JACKSON, Miss. — Mississippi is trying to revive one the most restrictive abortion laws in the nation.
The state’s Democratic attorney general, Jim Hood, filed a notice of appeal Monday in support of a Mississippi law that would ban most abortions after 15 weeks.
The law was signed in March by Republican Gov. Phil Bryant, and the state’s only abortion clinic immediately sued the state. U.S. District Judge Carlton Reeves issued a temporary injunction the next day to prevent the state from enforcing the law. Then he issued a more extensive ruling Nov. 20, finding that the law “unequivocally” violates women’s constitutional rights.
Hood will ask the 5th U.S. Circuit Court of Appeals to overturn Reeves’ decision about the constitutionality of the law.

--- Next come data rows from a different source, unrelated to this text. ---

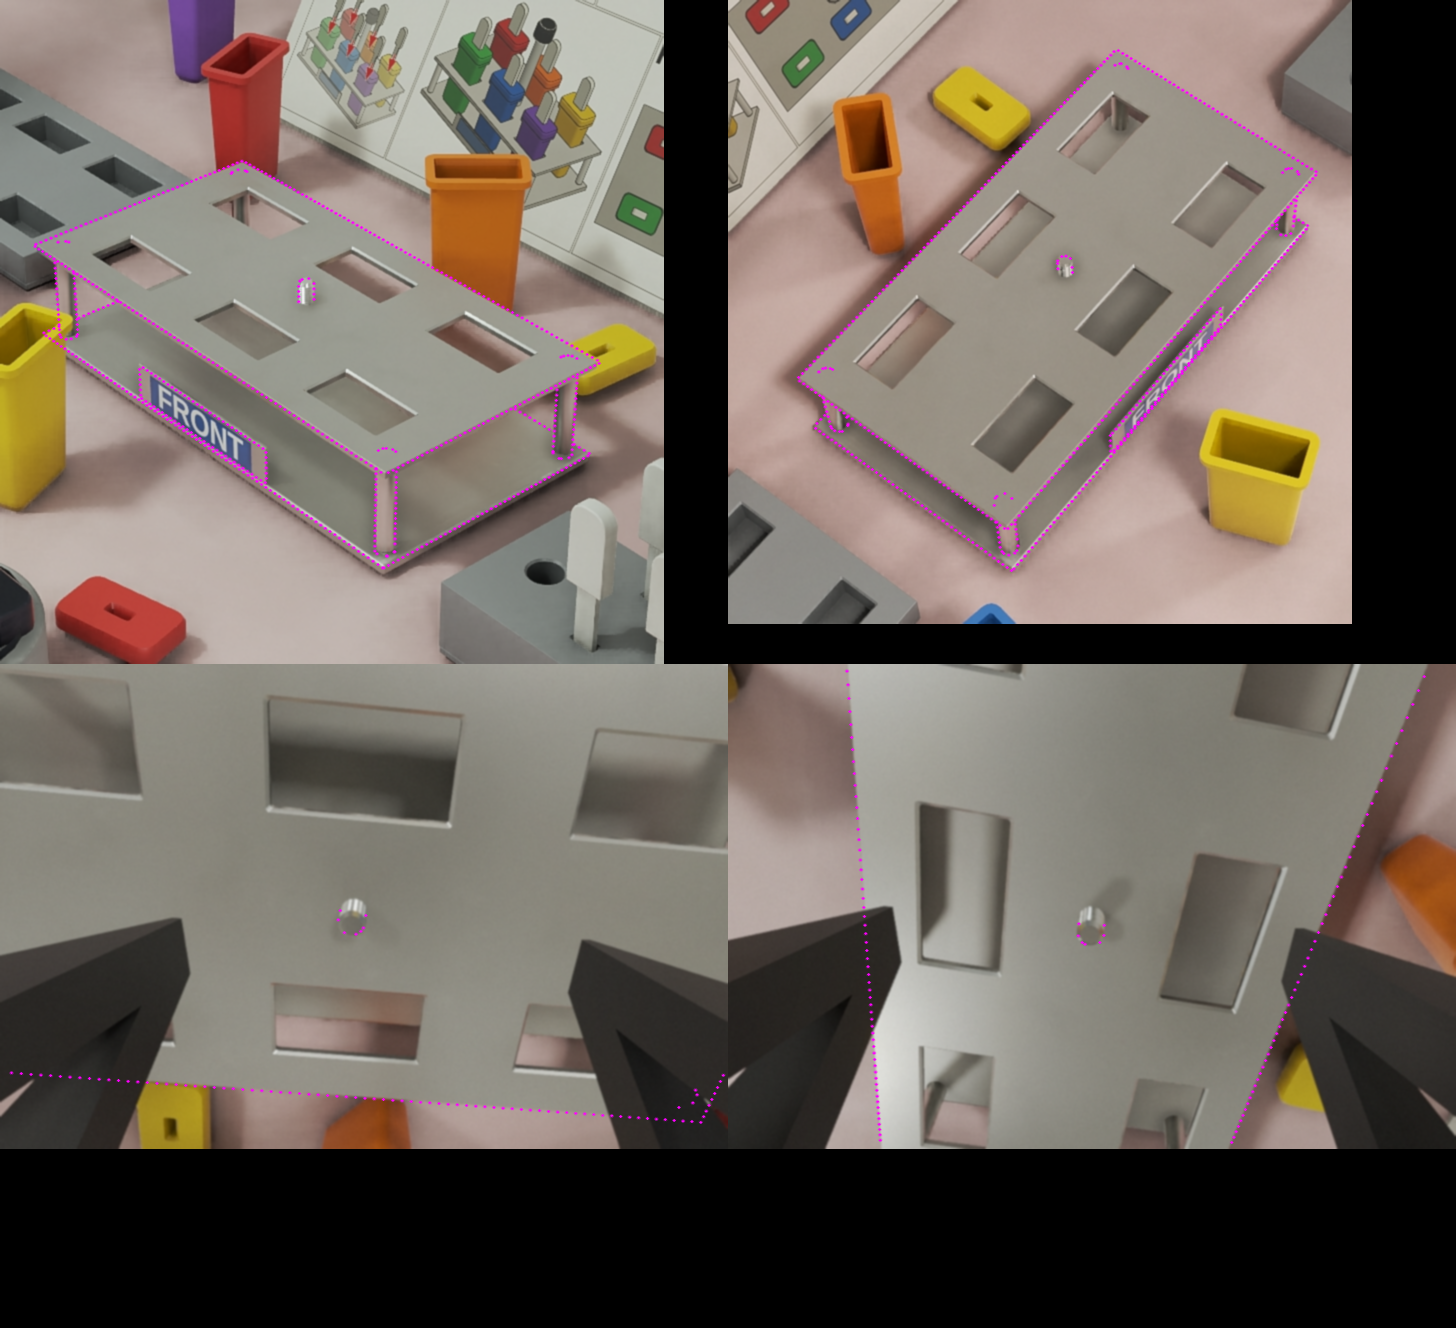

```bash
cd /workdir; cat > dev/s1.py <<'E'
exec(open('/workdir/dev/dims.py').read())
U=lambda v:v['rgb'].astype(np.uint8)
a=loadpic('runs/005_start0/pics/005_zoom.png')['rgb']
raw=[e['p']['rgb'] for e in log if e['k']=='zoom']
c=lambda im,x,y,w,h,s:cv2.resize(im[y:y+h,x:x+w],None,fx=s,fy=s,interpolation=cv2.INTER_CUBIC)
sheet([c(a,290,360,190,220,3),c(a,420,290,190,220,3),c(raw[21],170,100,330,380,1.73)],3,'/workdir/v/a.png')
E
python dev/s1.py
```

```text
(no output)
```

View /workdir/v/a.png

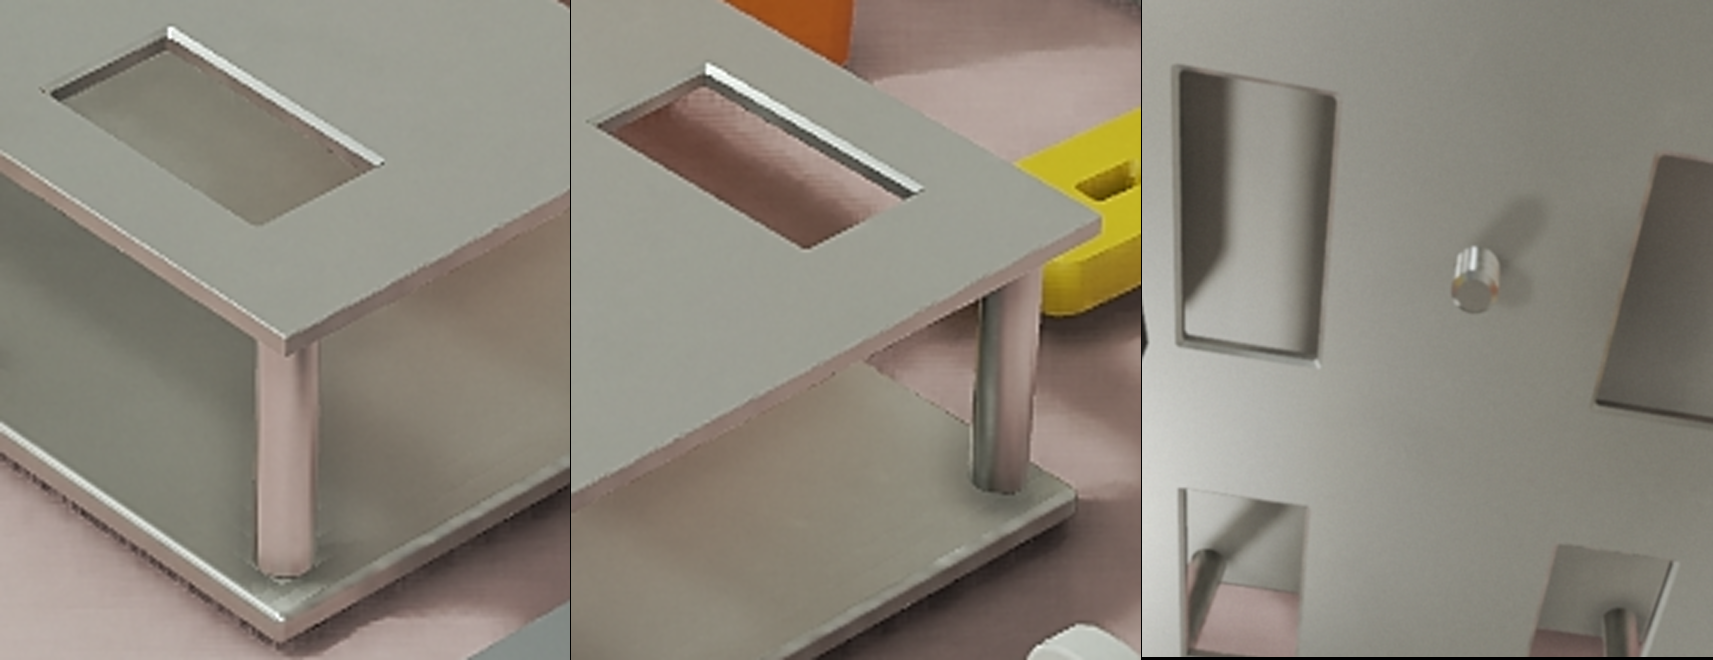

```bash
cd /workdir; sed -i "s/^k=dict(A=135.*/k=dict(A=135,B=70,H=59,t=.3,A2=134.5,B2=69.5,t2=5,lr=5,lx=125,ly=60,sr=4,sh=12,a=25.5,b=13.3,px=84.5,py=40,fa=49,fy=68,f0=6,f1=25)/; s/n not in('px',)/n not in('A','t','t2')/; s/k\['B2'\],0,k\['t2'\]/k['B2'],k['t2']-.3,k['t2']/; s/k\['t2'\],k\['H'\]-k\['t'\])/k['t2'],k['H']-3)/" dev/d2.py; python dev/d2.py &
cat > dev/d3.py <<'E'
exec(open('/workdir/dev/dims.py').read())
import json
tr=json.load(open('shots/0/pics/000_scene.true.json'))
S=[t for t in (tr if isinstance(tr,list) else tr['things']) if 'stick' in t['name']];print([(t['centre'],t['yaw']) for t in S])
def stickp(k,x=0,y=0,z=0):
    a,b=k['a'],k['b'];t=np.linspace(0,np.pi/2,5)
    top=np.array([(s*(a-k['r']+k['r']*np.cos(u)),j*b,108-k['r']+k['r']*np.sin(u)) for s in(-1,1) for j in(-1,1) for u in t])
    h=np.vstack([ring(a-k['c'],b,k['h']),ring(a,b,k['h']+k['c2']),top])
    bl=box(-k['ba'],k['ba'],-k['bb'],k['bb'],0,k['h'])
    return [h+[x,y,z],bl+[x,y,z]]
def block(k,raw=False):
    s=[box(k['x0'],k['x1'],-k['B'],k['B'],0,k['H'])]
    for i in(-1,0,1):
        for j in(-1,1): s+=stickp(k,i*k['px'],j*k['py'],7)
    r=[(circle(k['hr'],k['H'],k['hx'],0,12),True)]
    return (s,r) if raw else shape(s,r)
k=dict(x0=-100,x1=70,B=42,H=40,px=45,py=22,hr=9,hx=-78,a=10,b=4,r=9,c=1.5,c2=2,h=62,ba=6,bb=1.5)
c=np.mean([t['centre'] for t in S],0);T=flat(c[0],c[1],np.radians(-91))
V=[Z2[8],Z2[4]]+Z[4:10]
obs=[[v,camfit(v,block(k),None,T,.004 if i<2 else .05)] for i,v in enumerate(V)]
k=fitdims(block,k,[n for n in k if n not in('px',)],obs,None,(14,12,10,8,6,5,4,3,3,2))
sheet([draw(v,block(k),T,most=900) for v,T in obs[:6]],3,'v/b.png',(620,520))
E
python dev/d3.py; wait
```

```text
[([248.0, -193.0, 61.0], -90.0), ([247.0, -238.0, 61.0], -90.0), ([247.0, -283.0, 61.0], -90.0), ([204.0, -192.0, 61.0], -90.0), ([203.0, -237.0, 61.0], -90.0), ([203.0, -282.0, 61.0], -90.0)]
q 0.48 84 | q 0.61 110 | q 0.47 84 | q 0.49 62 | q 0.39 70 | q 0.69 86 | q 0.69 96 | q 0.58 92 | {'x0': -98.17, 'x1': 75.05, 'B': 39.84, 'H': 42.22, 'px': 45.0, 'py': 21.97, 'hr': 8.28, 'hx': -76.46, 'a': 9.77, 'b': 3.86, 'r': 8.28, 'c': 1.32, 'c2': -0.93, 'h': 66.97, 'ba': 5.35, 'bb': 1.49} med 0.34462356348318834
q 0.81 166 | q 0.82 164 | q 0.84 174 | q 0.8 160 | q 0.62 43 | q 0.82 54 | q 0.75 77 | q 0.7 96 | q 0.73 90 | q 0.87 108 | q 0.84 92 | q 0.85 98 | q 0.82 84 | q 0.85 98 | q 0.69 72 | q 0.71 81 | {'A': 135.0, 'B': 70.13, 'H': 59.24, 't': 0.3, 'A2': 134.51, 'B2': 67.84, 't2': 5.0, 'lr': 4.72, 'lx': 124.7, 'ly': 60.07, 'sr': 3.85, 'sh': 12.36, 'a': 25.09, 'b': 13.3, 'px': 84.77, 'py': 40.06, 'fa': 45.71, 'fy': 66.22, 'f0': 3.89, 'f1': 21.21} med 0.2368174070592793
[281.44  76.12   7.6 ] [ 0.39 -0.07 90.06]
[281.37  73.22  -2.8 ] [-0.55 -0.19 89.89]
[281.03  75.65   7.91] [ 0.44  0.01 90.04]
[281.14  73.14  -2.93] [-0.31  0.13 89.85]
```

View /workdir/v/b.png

Hood has said other federal circuits have reviewed laws banning abortion at 15 to 20 weeks, but the 5th U.S. Circuit hasn’t yet reviewed such a case.
Supporters and opponents of the law will file detailed arguments later to the 5th Circuit, which handles cases from Louisiana, Mississippi and Texas, and is considered one of the most conservative federal appeals courts.
Beth Orlansky, an attorney for the Mississippi Center for Justice, said in a statement Monday that the 15-week ban could hurt low-income women who can’t afford to travel to another state for an abortion.
Nancy Northup, president and CEO of the Center for Reproductive Rights, said: “Mississippi is knowingly violating women’s constitutional rights in a shameless attempt to eradicate abortion access in the state. The district court resoundingly rejected this ban as a clear violation of Roe v. Wade and the appeals court should do the same.”
The only abortion clinic in Mississippi says it provides abortions until 16 weeks.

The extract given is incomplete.